Self-Reaction of Acetonyl Peroxy Radicals and Their Reaction with Cl Atoms.

The rate constant for the self-reaction of the acetonyl peroxy radicals, CH 3 C(O)CH 2 O 2 , has been determined using laser photolysis/continuous wave cavity ring down spectroscopy (cw-CRDS). CH 3 C(O)CH 2 O 2 radicals have been generated from the reaction of Cl atoms with CH 3 C(O)CH 3 , and the concentration time profiles of four radicals (HO 2 , CH 3 O 2 , CH 3 C(O)O 2 , and CH 3 C(O)CH 2 O 2 ) have been determined by cw-CRDS in the near-infrared. The rate constant for the self-reaction was found to be k = (5.4 ± 1.4) × 10 -12 cm 3 s -1 , in good agreement with a recently published value (Zuraski, K., et al. J. Phys. Chem.

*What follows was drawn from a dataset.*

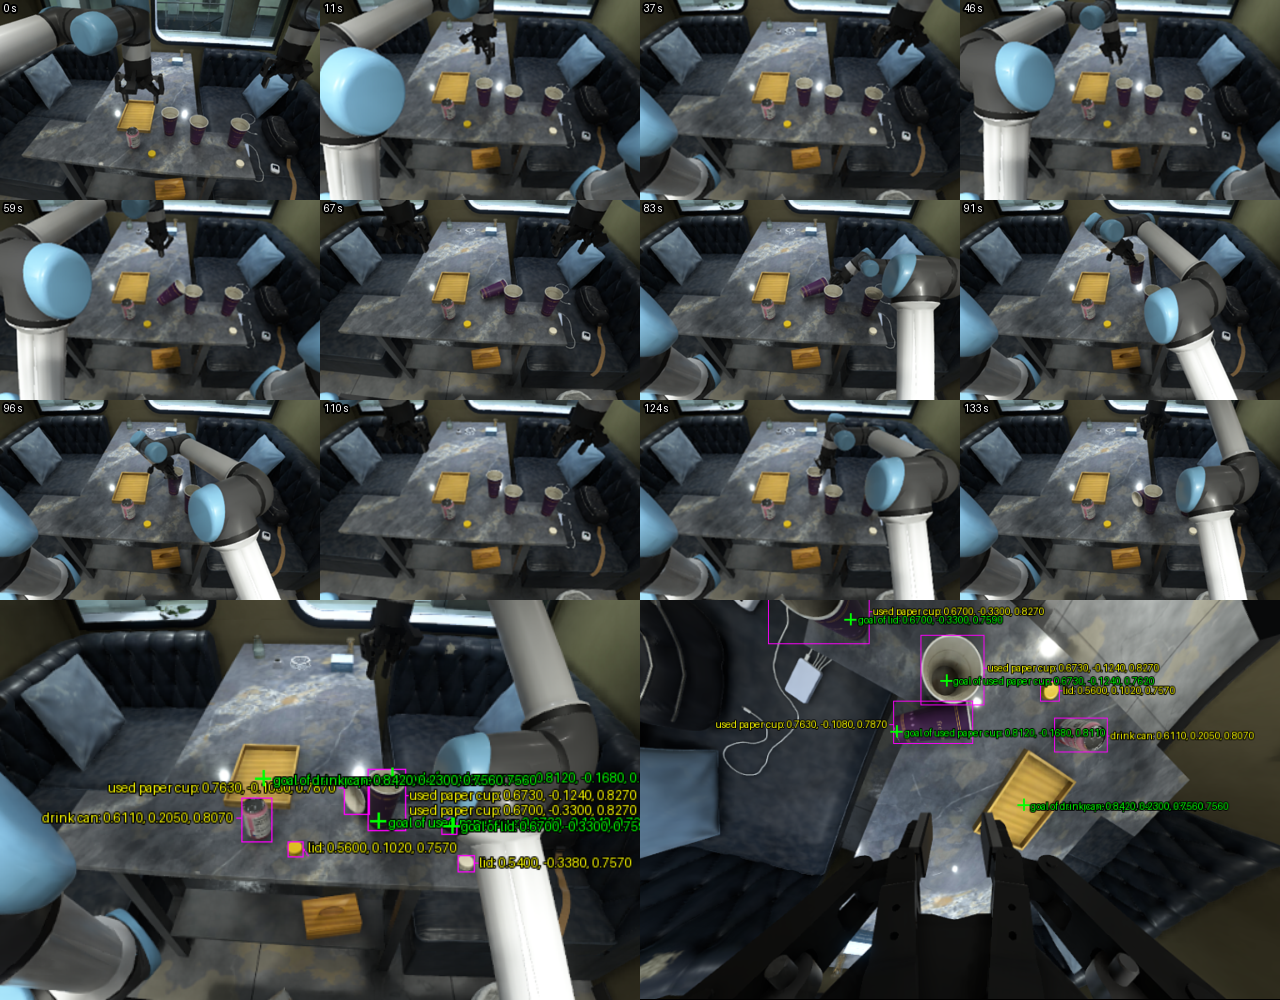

A 2020 , 124 , 8128); however, the branching ratio for the radical path was found to be ϕ 1b = (0.6 ± 0.1), which is well above the recently published value (0.33 ± 0.13). The influence of a fast reaction of Cl atoms with the CH 3 C(O)CH 2 O 2 radical became evident under some conditions; therefore, this reaction has been investigated in separate experiments. Through the simultaneous fitting of all four radical profiles to a complex mechanism, a very fast rate constant of k = (1.35 ± 0.8) × 10 -10 cm 3 s -1 was found, and experimental results could be reproduced only if Cl atoms would partially react through H-atom abstraction to form the Criegee intermediate with a branching fraction of ϕ Criegee = (0.55 ± 0.1). Modeling the HO 2 concentration-time profiles was possible only if a subsequent reaction of the Criegee intermediate with CH 3 C(O)CH 3 was included in the mechanism leading to HO 2 formation with a rate constant of k = (4.5 ± 2.0) × 10 -14 cm 3 s -1 .